On my physical copy of Graduation, I was lucky enough to have “Good Night” as the final track on the album. This lullaby ends it on a sweet and innocent note after the stadium rock type vibes given by “Big Brother” and features the mighty Mos Def singing on the choruses and – a rapper who I thought was Jay-Z upon first listen – AL BE BACK on the last verse.

To the listener Kanye describes a moment in his life when he was a little kid and was out on a field trip with his grandparents, though shortly realises after that there is no point in dwelling over it so much as what’s done is done however much we’d want to go back in time and do it all over again. All in all, the track sends out a positive message to wake up everyday with a new frame of mind, take advantage of any opportunity that may come your way, and make the most of your life before it’s too late.

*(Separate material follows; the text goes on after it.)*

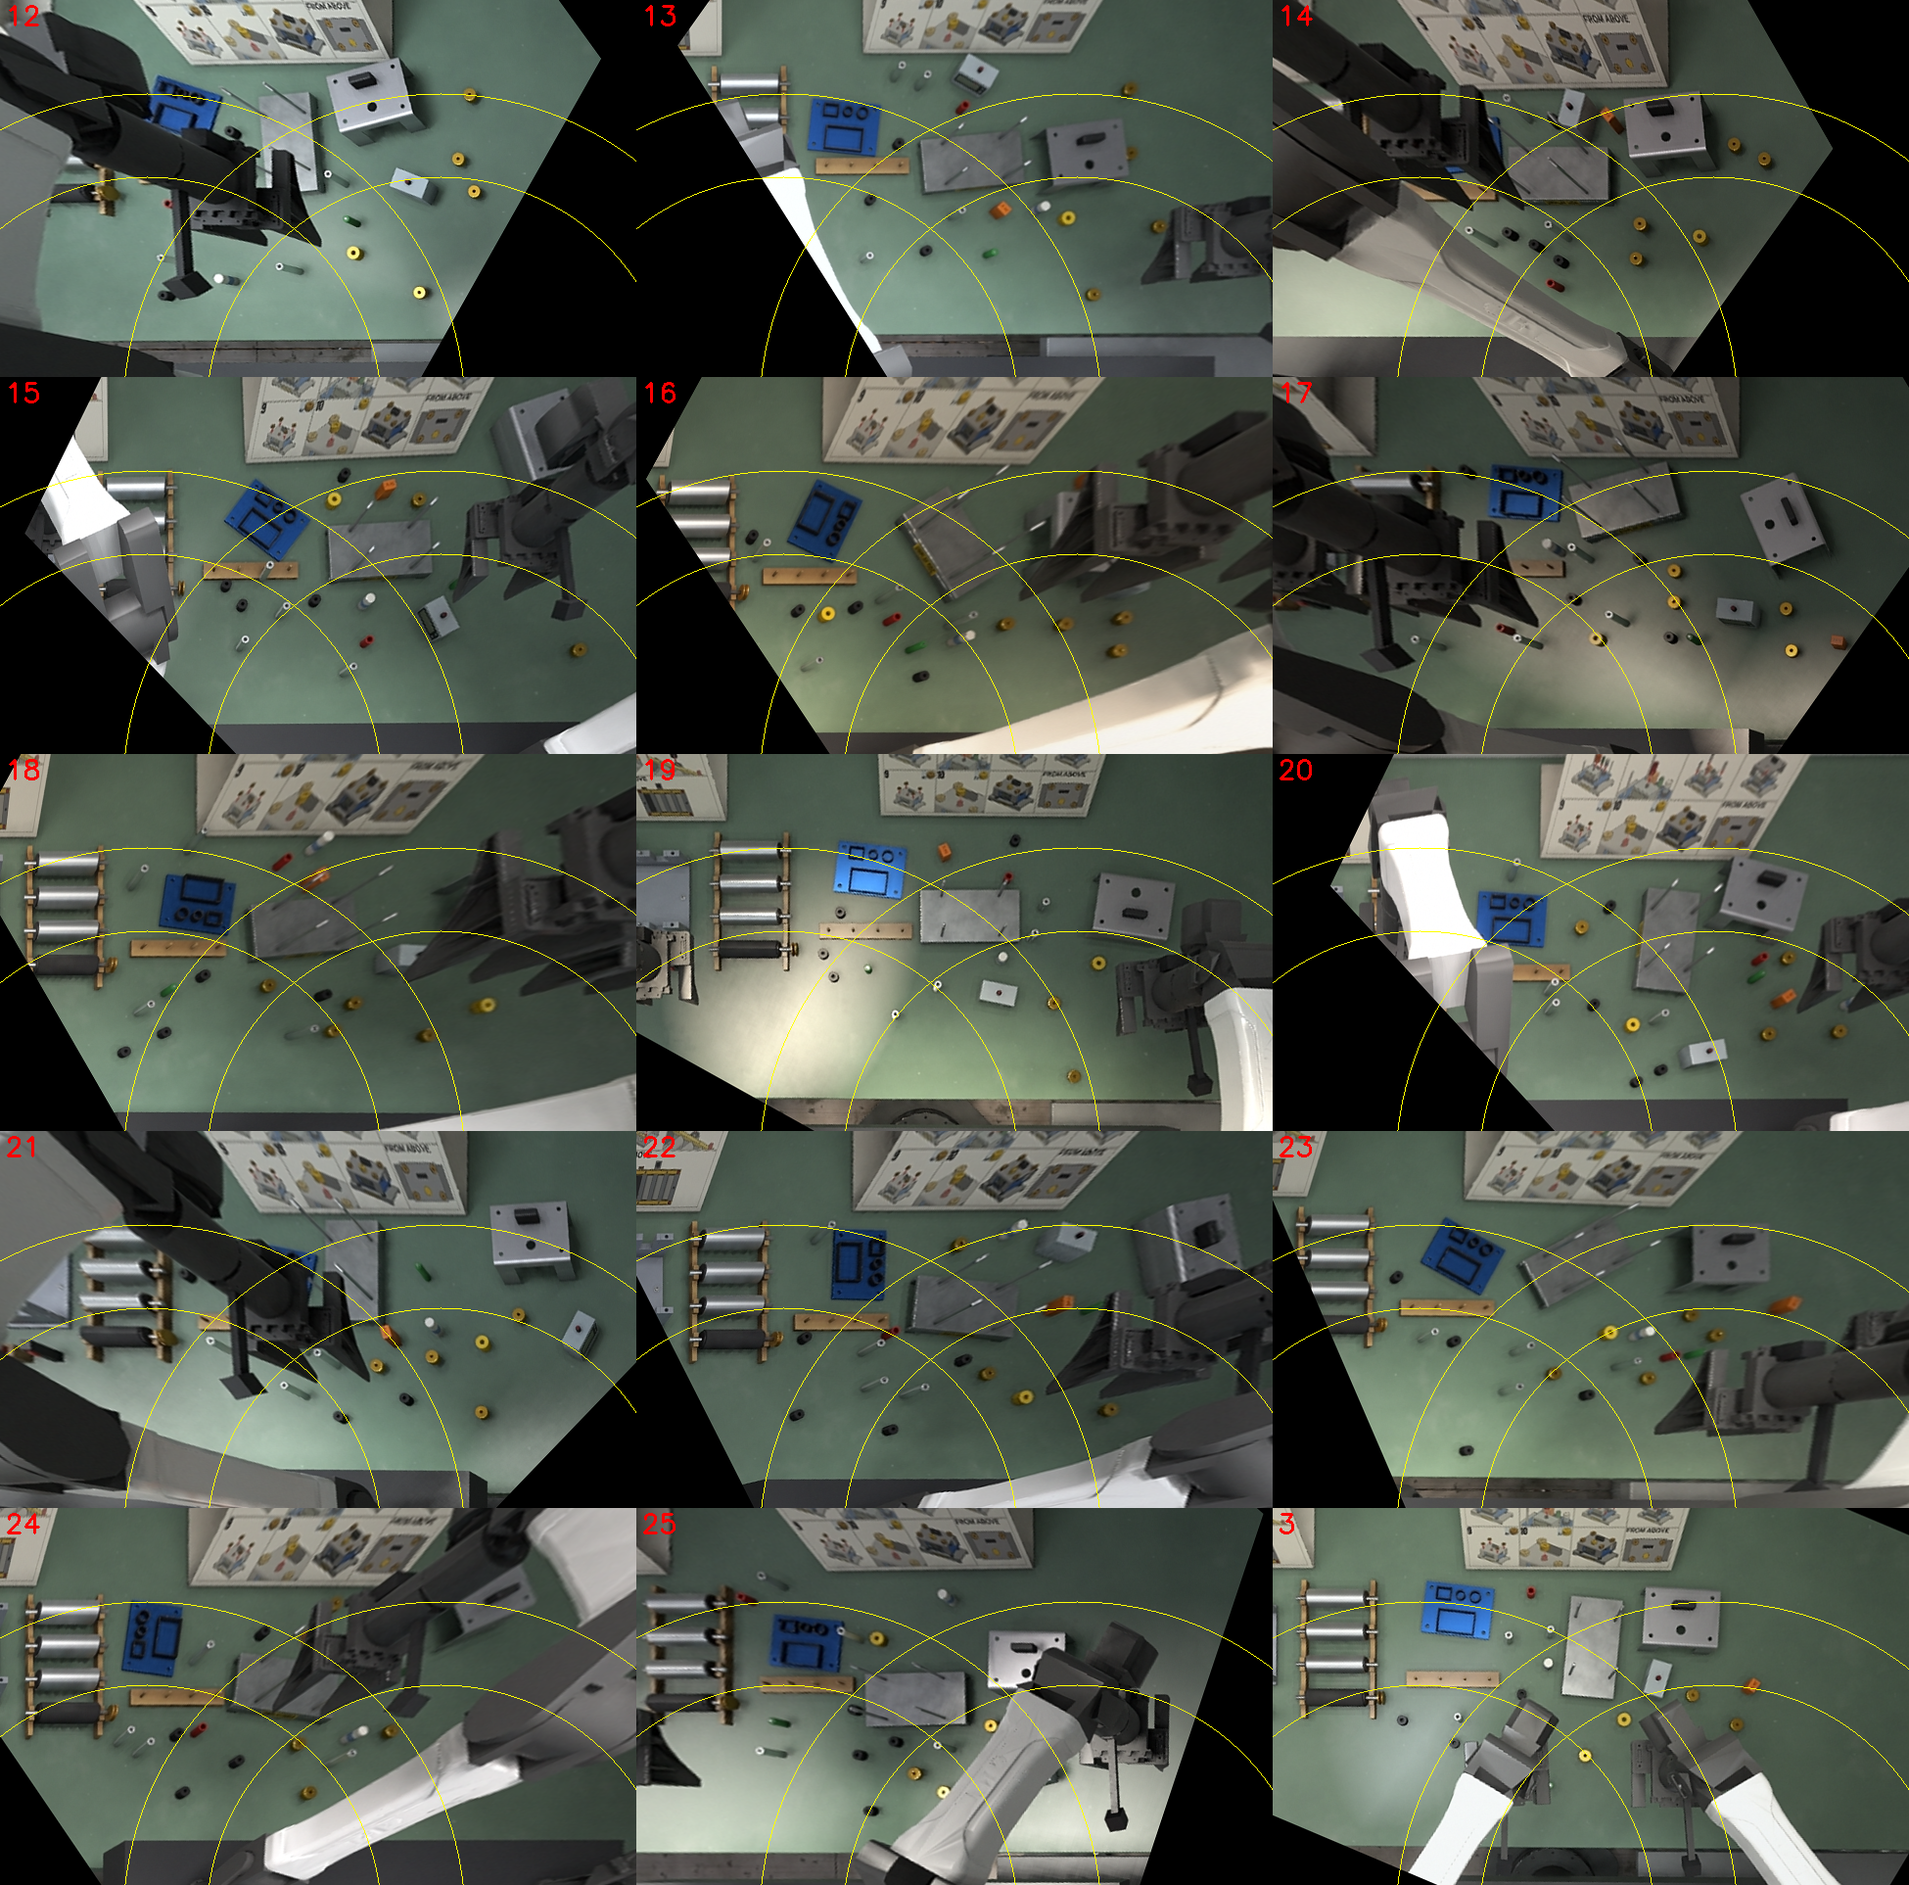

My iPod #458: Kanye West – Good Morning

Kanye West’s third album Graduation, the last in the Dropout Bear/Education trilogy (the latter name I made up myself, probably not a good title), was the one in which the rapper now saw himself to be up there as one of the greatest rappers of this generation. Sure he had released two classics before, but it was the 2007 release where his ultimate goal to become known as one of the greatest of all time was set and established. Though “Stronger” was the first single from it to show the new edgier and focused Kanye, it’s “Good Morning” that starts it all off.

The first thing you hear upon entering the disc into your computer is a brief “Uh”, before the track’s beat kicks in followed by a descending synthesizer which leads into Kanye’s declaratory “Good Morning” and the soulful “oooh” sample that repeats after every time he says the phrase. Can’t get enough of that sample, could listen to that every day. In general the track is Kanye psyching himself up, telling himself to wake up, get focused, and prepare himself for what was coming now that he’d made a name for himself.

The guy never disappoints on his album openers.